For the ancient Greeks the idea that man had a wild side and a rational side, a sort of Jekyll and Hyde conception of humankind, and they referred to this as an Apollonian Dionysian conflict. The Apollonian Dionysian conflict is one in which the God Apollo, who represents rationality and orderly thinking, is conflicted with the God Dionysus who is the God of wine, drama, and freethinking. Literally the sacrament associated with Dionysian rites is wine. So when you are drinking you’re in the throes of ecstasy which is associated with freethinking and/or loose thinking. This isn’t always a bad thing. My belief is that in many representations of centaurs and of stories in which heroes fight monsters and other creatures are meant to be lessons. The lessons are also possibly political.
There are many theories concerning representations of centaurs as being symbolic of representing the Greeks’ enemies. For example, we will be studying the Parthenon built around 450 BCE. There are rows of relief sculptures called metopes in the entablature, the topmost portion of the building above the columns, that represent Centaurs fighting Lapiths. One interpretation of the centaur is that it represents the Apollonian Dionysian conflict but some scholars believe that these representations are of the Persians who the Athenians just defeated. A safe interpretation is that it’s probably a little bit of both.

Contextual Analysis

 Found by an archeologist named Francois, often you will see this vase referred to as an "Attic" vase or Attic black figure vase.  The term Attic refers to its origins as Athenian but this Attic vase was found in Italy.  This demonstrates the importance of trade and the reverence for the quality of Athenian workmanship.

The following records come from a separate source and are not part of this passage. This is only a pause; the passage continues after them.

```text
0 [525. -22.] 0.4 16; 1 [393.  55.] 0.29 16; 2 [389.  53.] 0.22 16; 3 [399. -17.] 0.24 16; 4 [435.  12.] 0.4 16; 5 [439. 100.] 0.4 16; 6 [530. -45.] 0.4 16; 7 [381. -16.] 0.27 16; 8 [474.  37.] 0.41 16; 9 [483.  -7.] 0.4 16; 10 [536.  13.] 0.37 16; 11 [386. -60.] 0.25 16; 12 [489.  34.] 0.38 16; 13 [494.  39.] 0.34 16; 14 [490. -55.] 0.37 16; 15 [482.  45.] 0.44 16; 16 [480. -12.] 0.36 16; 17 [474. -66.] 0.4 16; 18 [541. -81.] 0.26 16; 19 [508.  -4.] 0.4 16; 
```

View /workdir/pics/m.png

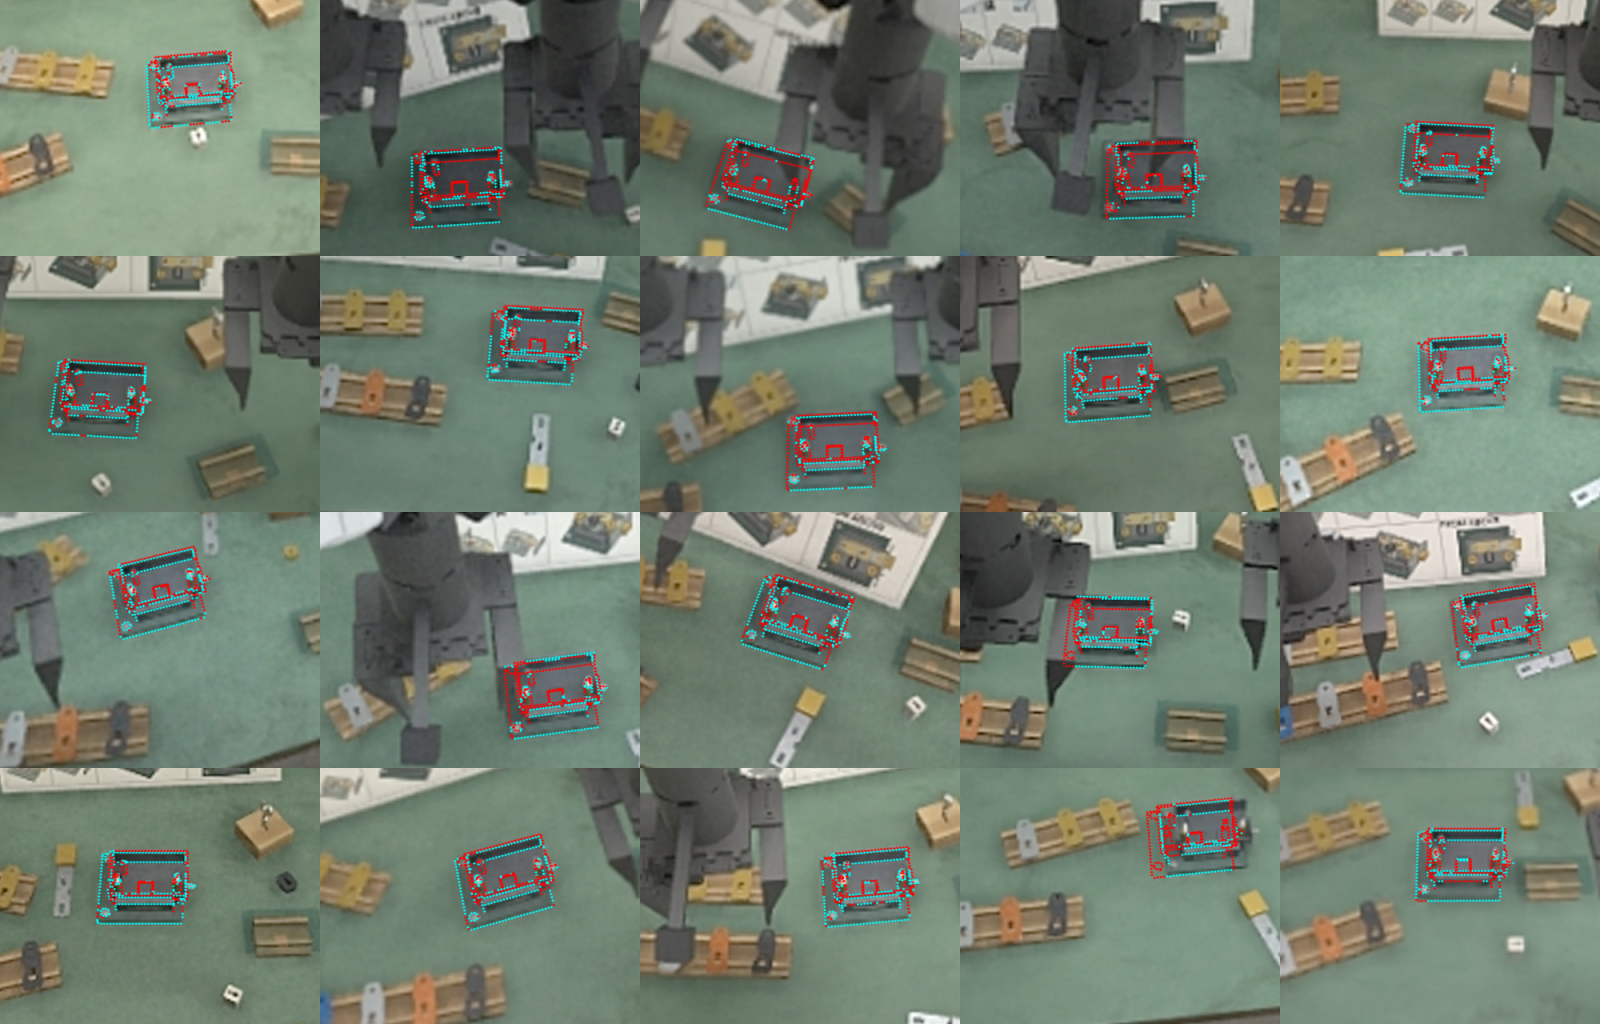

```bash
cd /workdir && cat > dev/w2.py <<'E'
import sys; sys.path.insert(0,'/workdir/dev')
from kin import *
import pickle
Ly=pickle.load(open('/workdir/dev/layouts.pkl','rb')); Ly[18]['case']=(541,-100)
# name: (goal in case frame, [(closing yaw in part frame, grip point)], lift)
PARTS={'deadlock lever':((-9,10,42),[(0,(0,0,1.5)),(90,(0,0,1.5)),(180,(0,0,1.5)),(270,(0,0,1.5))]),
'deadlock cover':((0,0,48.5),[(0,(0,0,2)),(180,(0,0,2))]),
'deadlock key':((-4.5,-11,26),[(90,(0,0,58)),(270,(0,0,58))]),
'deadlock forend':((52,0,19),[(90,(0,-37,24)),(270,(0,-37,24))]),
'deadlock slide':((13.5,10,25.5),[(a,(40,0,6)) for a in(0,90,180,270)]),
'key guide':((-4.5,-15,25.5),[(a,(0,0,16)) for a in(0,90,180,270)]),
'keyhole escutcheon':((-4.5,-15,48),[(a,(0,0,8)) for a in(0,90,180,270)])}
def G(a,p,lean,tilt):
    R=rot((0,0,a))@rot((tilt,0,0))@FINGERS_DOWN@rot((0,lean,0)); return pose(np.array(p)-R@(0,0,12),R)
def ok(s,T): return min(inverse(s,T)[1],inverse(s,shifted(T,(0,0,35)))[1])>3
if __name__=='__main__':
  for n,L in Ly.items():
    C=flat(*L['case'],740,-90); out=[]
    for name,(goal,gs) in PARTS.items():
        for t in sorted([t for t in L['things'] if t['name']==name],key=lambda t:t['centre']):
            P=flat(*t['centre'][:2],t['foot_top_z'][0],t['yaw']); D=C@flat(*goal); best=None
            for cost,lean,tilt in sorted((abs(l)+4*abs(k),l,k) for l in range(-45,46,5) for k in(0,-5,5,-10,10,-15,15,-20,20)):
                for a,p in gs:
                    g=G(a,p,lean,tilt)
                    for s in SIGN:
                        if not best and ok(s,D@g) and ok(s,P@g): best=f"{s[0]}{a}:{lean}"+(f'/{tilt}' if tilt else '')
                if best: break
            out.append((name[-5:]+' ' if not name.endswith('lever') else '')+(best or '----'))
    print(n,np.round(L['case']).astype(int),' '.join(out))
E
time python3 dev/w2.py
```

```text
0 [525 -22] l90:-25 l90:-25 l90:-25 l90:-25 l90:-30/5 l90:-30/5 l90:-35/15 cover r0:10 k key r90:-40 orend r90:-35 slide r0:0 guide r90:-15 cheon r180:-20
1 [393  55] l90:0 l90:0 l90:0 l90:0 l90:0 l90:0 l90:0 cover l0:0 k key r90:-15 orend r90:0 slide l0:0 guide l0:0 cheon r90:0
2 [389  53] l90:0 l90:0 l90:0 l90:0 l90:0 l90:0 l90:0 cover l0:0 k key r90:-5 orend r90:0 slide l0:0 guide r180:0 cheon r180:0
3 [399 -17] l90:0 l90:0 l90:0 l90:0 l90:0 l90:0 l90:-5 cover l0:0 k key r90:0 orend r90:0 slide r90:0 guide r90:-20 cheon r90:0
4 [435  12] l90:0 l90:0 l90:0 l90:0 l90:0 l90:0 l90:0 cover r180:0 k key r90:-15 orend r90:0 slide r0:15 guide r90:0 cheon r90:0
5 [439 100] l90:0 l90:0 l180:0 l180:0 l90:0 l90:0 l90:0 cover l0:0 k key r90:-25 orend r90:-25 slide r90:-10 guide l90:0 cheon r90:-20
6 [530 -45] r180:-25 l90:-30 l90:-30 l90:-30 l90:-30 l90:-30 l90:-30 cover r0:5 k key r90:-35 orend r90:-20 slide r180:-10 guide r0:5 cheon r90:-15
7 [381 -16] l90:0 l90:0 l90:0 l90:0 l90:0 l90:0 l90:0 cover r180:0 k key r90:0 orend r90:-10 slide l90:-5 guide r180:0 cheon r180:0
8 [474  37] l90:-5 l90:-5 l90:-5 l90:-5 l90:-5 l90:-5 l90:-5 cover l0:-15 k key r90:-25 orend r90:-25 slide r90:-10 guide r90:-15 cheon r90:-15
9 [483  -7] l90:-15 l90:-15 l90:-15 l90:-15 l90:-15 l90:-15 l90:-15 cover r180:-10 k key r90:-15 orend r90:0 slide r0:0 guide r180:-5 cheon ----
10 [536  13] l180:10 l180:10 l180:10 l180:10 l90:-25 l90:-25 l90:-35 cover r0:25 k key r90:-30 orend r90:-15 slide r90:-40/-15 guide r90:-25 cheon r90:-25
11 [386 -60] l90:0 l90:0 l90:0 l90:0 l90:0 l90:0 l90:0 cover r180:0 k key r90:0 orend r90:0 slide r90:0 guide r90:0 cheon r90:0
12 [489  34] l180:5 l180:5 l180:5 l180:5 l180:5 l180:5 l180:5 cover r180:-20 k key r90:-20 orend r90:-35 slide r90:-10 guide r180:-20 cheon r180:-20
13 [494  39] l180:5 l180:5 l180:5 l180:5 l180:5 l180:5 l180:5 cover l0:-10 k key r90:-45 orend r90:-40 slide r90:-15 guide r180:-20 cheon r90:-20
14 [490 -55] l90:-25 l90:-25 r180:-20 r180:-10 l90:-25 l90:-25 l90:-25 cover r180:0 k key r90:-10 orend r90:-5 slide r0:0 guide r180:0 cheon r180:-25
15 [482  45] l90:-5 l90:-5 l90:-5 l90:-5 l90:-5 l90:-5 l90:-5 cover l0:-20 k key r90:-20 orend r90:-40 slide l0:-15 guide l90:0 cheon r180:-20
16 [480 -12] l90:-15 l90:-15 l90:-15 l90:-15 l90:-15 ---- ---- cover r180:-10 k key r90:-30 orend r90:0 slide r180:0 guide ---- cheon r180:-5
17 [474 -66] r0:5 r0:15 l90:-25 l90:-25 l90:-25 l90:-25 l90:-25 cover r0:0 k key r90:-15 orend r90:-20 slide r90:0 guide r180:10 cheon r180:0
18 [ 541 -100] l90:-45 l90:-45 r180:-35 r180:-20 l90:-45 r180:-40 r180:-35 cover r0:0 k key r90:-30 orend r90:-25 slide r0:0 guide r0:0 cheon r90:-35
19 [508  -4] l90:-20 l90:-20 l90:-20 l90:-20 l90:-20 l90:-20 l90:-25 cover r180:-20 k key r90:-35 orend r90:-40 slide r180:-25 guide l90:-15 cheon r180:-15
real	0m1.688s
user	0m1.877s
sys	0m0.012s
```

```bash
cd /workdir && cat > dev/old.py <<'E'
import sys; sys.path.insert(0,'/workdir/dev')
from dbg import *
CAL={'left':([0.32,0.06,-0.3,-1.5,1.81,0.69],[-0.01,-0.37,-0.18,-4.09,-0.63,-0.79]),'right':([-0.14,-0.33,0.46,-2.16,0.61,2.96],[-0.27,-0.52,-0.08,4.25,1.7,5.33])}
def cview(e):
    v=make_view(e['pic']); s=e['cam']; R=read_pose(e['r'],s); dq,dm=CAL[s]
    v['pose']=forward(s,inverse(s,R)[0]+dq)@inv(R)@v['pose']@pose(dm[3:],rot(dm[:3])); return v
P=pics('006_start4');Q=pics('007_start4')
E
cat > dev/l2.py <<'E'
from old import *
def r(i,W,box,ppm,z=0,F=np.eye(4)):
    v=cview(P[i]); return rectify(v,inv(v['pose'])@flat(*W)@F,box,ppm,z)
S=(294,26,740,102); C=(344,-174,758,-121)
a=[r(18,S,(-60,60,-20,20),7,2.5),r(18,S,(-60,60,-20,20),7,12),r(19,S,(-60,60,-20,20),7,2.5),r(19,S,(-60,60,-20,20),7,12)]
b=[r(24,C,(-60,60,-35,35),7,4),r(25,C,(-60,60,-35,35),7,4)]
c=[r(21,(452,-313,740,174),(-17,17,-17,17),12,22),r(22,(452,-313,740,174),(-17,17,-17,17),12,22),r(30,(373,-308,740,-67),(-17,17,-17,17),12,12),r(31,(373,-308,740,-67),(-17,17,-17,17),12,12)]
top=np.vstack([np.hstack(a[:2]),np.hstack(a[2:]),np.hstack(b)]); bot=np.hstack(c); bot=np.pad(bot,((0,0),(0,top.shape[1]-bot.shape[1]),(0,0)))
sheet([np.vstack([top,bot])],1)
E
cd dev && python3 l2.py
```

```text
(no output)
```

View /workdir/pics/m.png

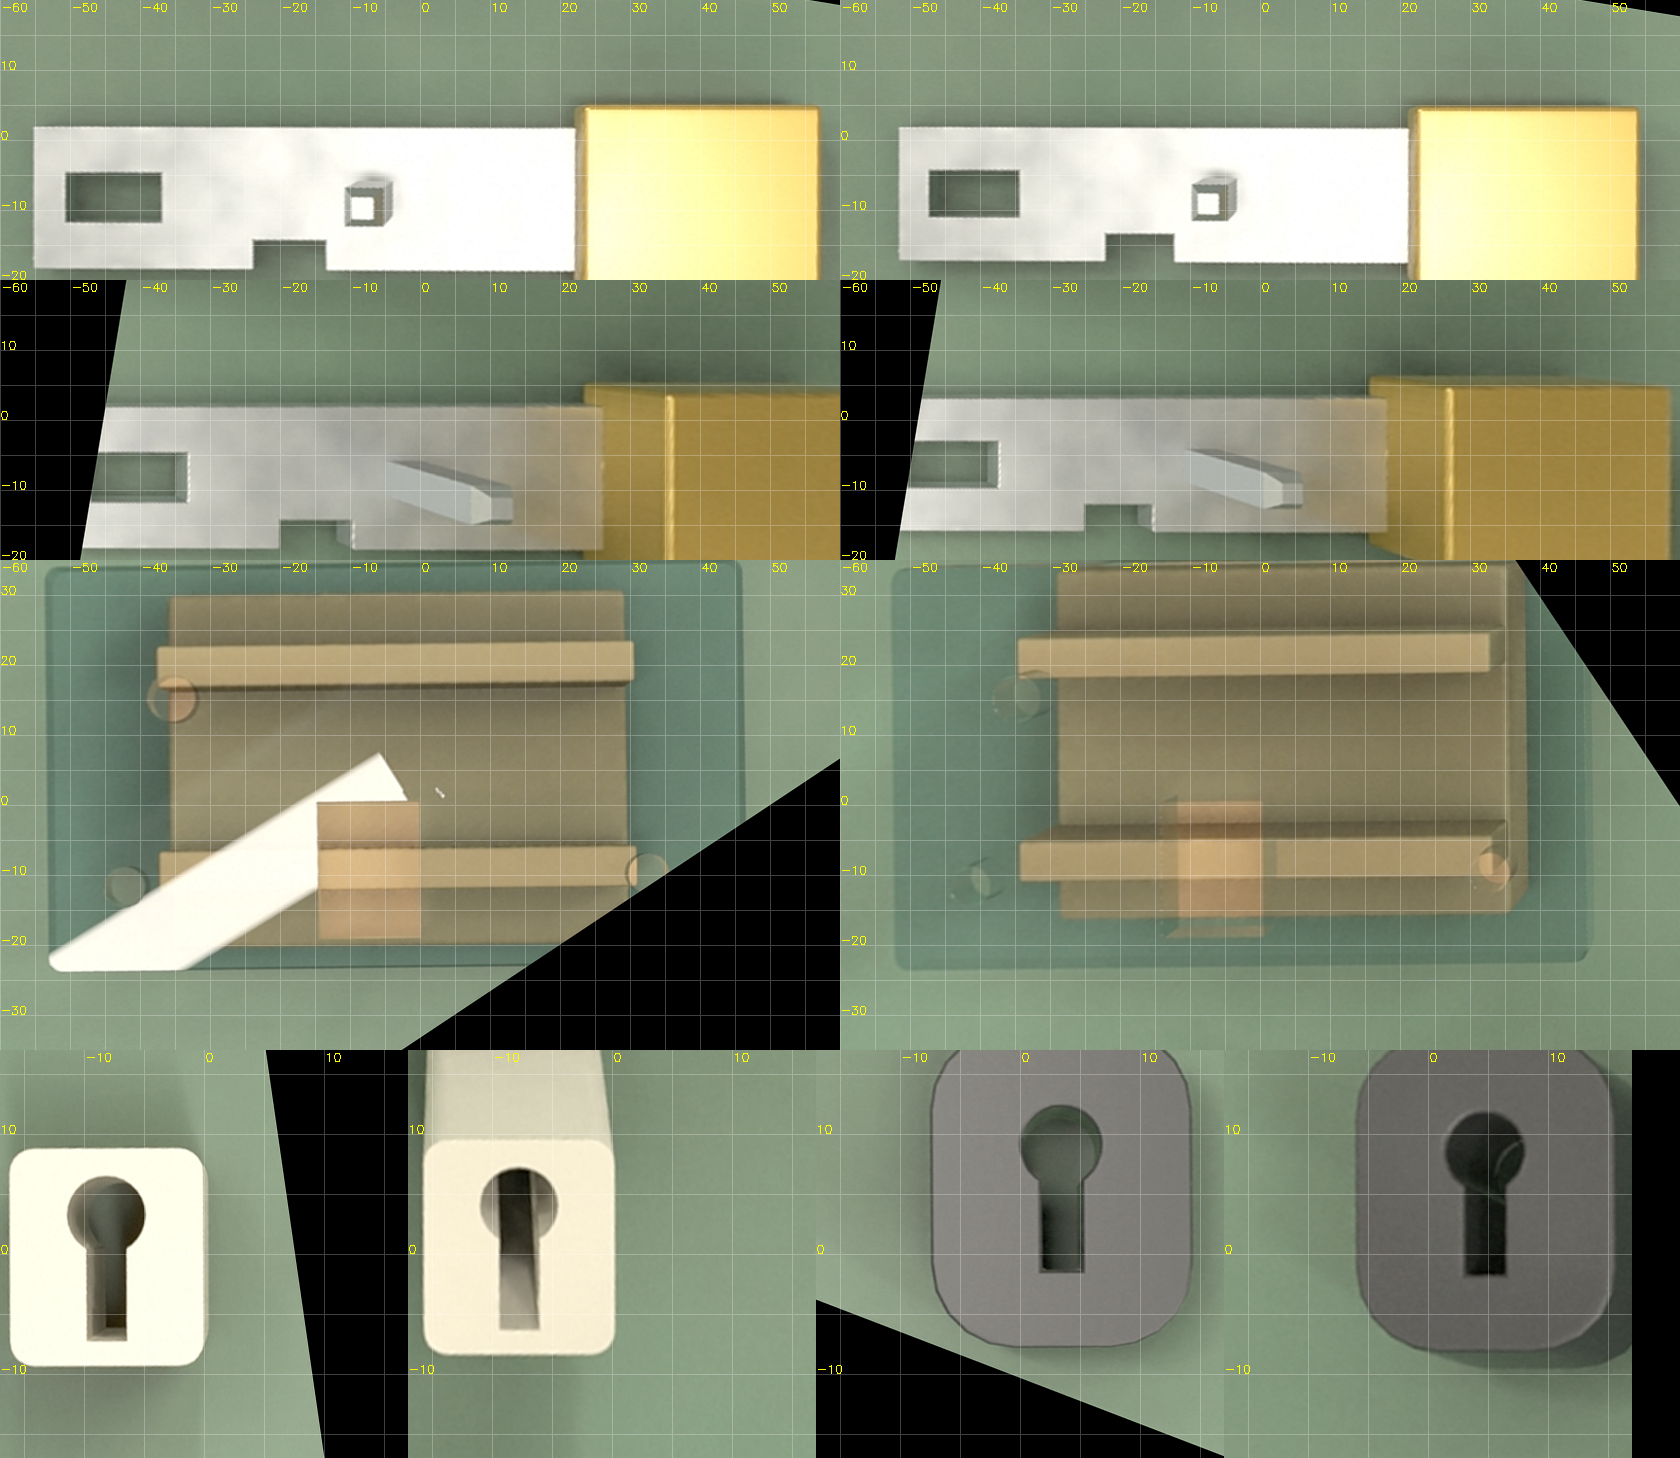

Interlaced throughout the figures are the names of the character's on the vase and the vase is also signed.  This indicates two things.  The written word was at least in some circles fairly commonplace and that the status of the artist must have been on the rise in Athens as well because this is one of the first examples of artwork that has been signed.  The indication that Kleitias was the painter and Ergotimos was the potter also gives us a clue into the fact that there was a refined division of labor.